Bei meiner Frau ist es das Schmökern in Büchern, die mich weniger interessieren. Bei mir liegt der Schwerpunkt in der Ausweitung meiner technischen Fähigkeiten, wobei ich erklären muss, dass ich vor meiner Erblindung eine Elektro- und Feinmechanikerlehre hatte. In unserem Haus habe ich mir schon zu meiner Berufszeit einen umfangreichen Werkraum eingerichtet. Da stehen eine Spindeldrehbank, zwei Kreissägen, ein elektrischer Schleifstein und ein Bandschleifer, sowie viele andere Geräte zur Holz- und Metallbearbeitung; außerdem natürlich ein Werktisch, eine Hobelbank, Schraubstöcke, Amboss, sowie viele Kleinwerkzeuge und Material. Dort fertige ich Ersatzteile für schadhafte Haushaltsgeräte und für antike Uhren an. Gerade die Uhrmacherei fasziniert mich seit über 50 Jahren. Während meines Berufes konnte ich nur wenig Zeit diesem Hobby gönnen; jetzt aber im Ruhestand arbeite ich oft stundenlang in meiner Kellerwerkstatt. Die "gefährlichen" Maschinen wie Drehbank und Kreissäge habe ich mir blindengemäß eingerichtet, indem ich sie per Fußschalter starten kann. Zur Information: kleine Verletzungen sind nicht zu vermeiden; aber ich habe noch alle zehn Finger! Meine Frau und ich hoffen, dass wir noch lange miteinander ohne "Rostansatz" die uns von Gott geschenkte Zeit sinnvoll bewältigen können.
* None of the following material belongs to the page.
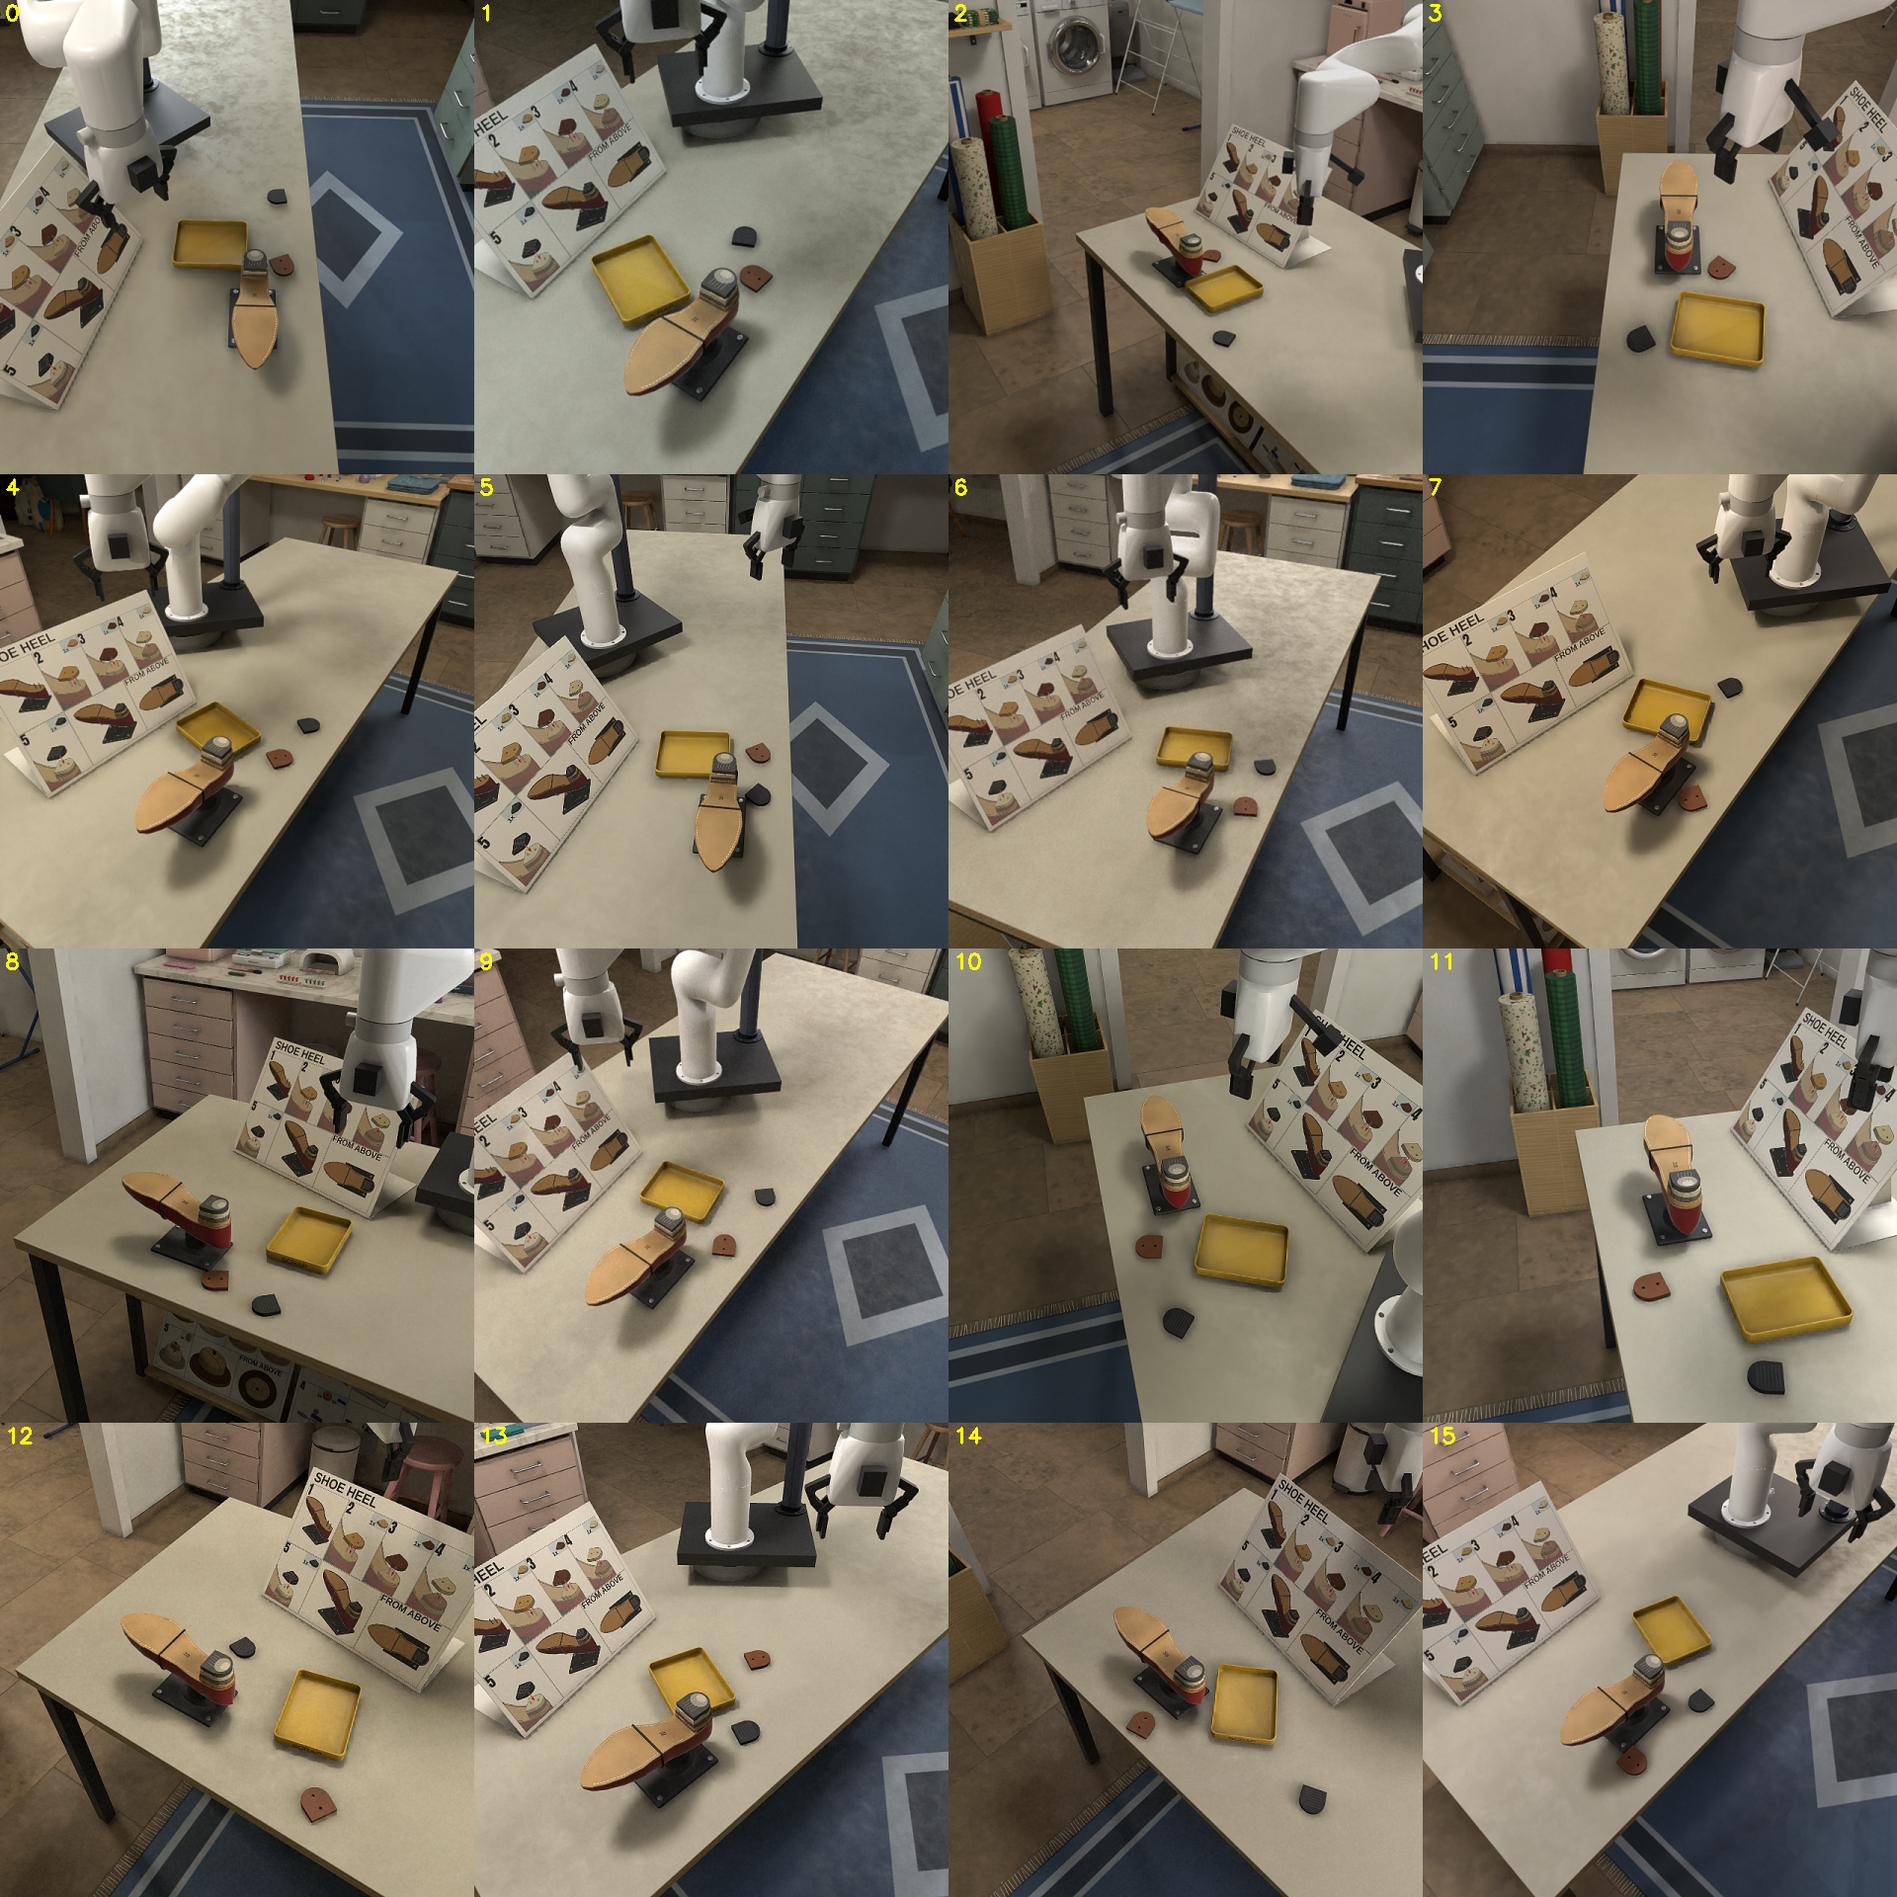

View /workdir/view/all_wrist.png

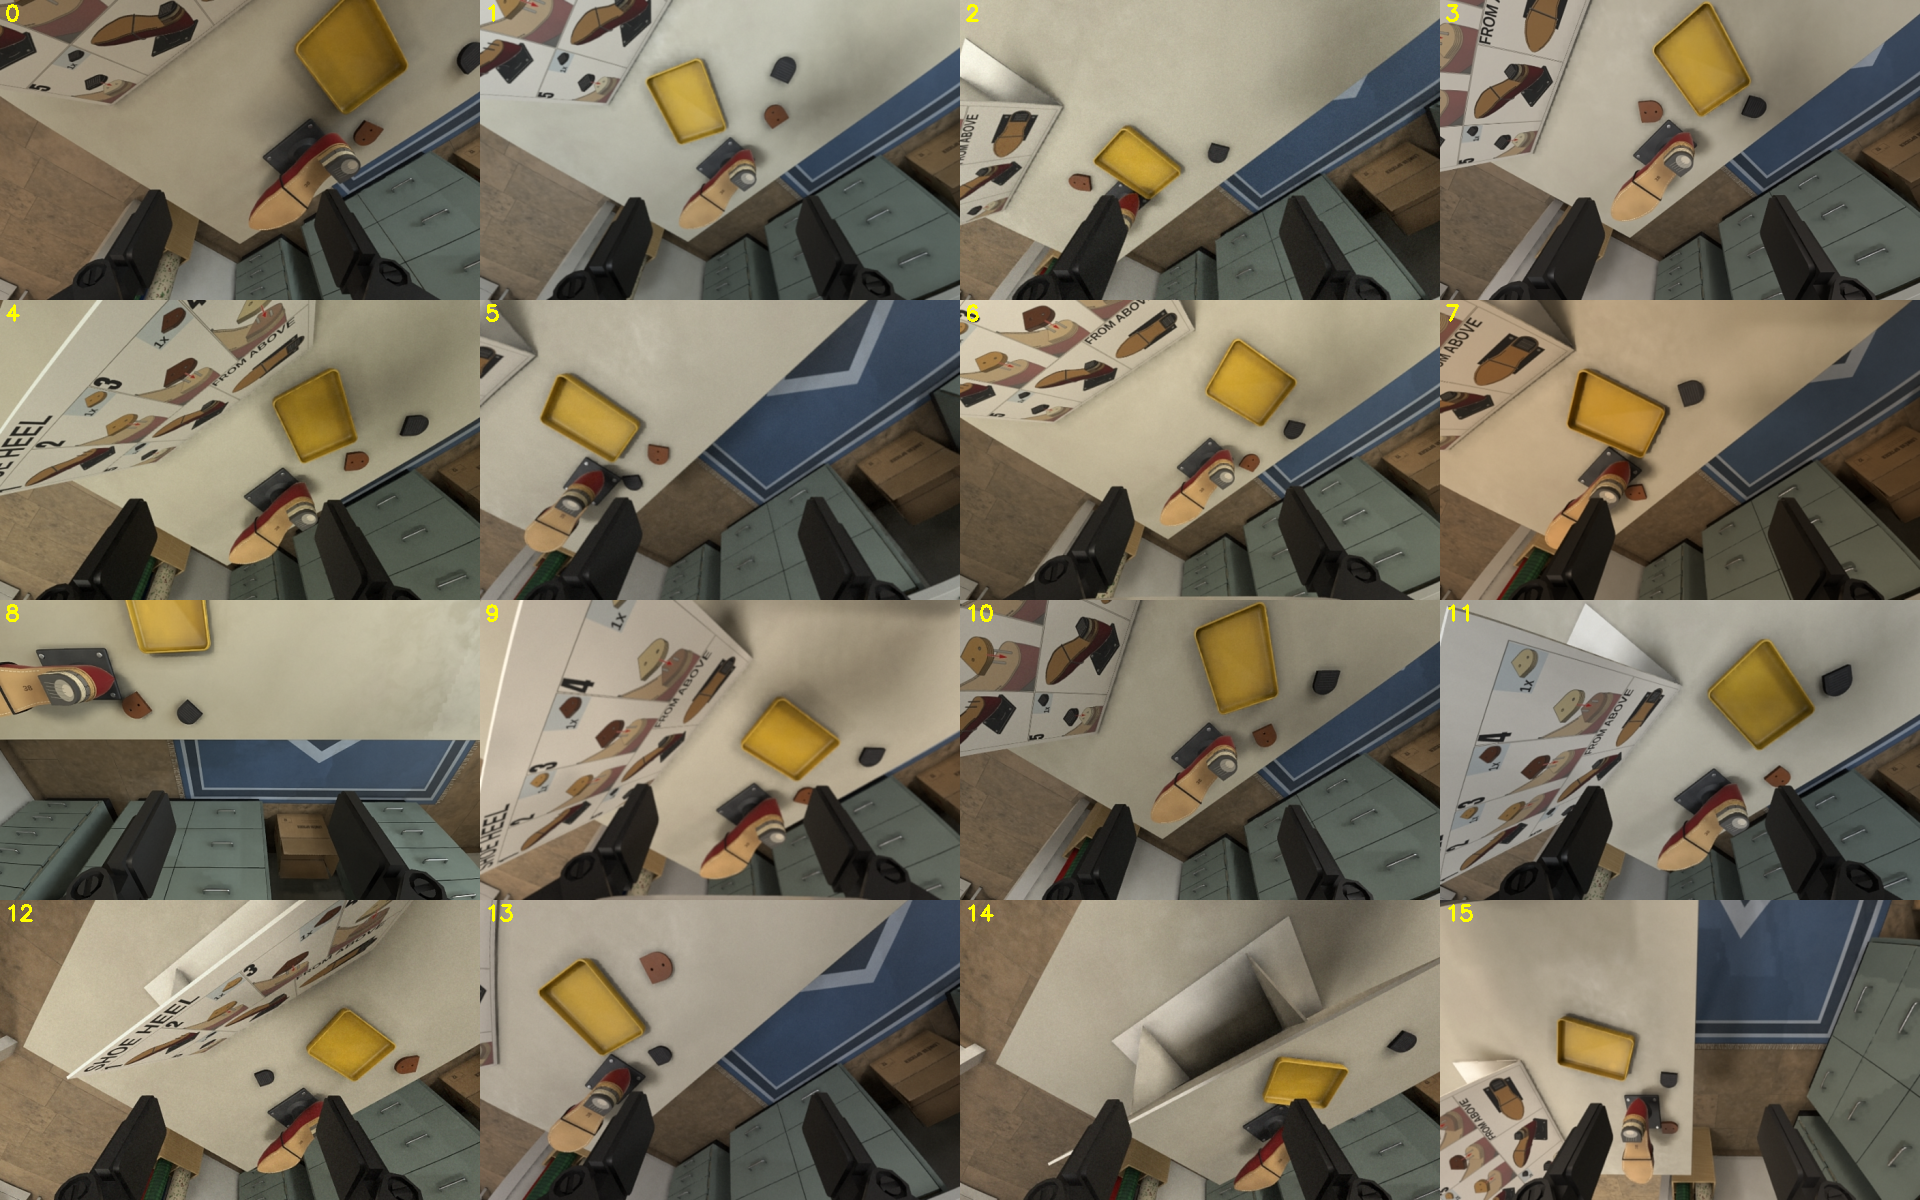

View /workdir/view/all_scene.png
Anmerkung: Verschwiegen hat mein Freund, dass er zusammen mit jemand Anderem seit Jahrzehnten die Hörzeitschrift "Kompass" für blinde und sehbehinderte junge Menschen redigiert, die nicht nur von diesen, sondern auch von Senioren alle zwei Monate mit großem Interesse erwartet wird; ferner, dass er seit Jahren bei den Seminaren der Ruheständler die "Einstimmung in den Tag" gestaltet.